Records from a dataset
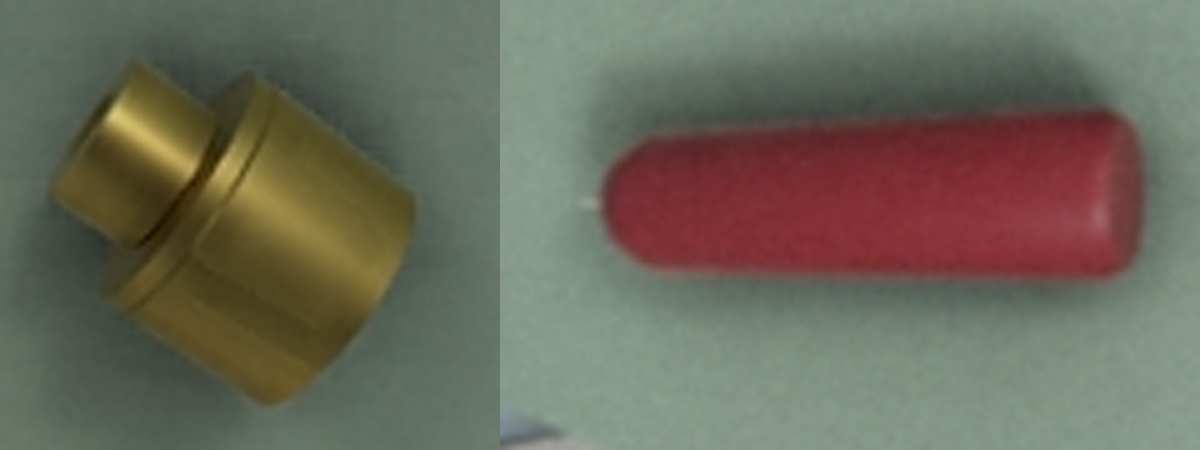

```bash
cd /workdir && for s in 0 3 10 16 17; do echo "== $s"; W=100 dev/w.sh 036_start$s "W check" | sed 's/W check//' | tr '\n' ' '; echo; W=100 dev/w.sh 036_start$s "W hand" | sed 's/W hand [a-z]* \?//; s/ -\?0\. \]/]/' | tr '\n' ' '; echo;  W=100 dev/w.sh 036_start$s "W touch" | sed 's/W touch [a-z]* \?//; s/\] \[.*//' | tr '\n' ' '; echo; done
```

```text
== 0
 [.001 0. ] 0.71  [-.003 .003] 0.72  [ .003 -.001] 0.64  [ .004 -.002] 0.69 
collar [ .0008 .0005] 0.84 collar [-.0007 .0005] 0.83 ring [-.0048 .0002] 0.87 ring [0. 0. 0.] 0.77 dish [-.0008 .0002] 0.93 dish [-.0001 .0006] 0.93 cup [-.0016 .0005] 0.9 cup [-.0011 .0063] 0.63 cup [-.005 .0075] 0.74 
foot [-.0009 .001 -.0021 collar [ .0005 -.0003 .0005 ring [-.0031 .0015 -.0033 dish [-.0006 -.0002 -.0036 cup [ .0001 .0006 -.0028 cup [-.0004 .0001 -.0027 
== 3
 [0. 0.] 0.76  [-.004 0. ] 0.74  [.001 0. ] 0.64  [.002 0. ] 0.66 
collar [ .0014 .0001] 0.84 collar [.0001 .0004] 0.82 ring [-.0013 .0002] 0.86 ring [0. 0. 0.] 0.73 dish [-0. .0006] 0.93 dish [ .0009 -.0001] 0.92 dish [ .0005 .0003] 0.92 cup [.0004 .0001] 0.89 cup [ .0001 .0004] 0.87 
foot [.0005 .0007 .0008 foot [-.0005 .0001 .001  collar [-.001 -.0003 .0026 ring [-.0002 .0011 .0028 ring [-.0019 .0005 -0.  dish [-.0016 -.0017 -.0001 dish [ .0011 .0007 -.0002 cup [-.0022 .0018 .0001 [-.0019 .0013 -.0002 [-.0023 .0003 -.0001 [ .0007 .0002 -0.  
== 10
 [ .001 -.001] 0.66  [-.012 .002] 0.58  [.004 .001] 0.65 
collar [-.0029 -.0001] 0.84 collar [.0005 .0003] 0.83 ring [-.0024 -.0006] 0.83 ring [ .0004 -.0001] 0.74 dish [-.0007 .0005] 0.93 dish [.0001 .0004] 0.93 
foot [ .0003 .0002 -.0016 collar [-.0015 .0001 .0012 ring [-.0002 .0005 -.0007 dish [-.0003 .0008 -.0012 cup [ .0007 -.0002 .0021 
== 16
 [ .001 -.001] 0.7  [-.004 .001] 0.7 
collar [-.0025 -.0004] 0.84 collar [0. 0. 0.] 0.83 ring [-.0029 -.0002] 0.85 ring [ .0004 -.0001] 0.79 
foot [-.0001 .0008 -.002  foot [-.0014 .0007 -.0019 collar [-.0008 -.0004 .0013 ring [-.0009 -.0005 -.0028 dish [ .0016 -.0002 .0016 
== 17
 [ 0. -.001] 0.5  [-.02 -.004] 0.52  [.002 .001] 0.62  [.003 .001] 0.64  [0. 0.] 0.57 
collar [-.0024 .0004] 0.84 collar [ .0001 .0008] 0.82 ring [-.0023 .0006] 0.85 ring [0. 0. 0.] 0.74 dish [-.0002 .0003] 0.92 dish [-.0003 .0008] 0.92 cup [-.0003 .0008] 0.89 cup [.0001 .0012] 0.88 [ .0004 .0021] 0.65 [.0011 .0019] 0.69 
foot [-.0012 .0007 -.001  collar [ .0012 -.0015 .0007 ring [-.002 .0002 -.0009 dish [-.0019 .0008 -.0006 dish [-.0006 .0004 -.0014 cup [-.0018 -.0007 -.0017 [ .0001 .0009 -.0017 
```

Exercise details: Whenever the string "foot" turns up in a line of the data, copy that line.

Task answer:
foot [-.0009 .001 -.0021 collar [ .0005 -.0003 .0005 ring [-.0031 .0015 -.0033 dish [-.0006 -.0002 -.0036 cup [ .0001 .0006 -.0028 cup [-.0004 .0001 -.0027 
foot [.0005 .0007 .0008 foot [-.0005 .0001 .001  collar [-.001 -.0003 .0026 ring [-.0002 .0011 .0028 ring [-.0019 .0005 -0.  dish [-.0016 -.0017 -.0001 dish [ .0011 .0007 -.0002 cup [-.0022 .0018 .0001 [-.0019 .0013 -.0002 [-.0023 .0003 -.0001 [ .0007 .0002 -0.  
foot [ .0003 .0002 -.0016 collar [-.0015 .0001 .0012 ring [-.0002 .0005 -.0007 dish [-.0003 .0008 -.0012 cup [ .0007 -.0002 .0021 
foot [-.0001 .0008 -.002  foot [-.0014 .0007 -.0019 collar [-.0008 -.0004 .0013 ring [-.0009 -.0005 -.0028 dish [ .0016 -.0002 .0016 
foot [-.0012 .0007 -.001  collar [ .0012 -.0015 .0007 ring [-.002 .0002 -.0009 dish [-.0019 .0008 -.0006 dish [-.0006 .0004 -.0014 cup [-.0018 -.0007 -.0017 [ .0001 .0009 -.0017 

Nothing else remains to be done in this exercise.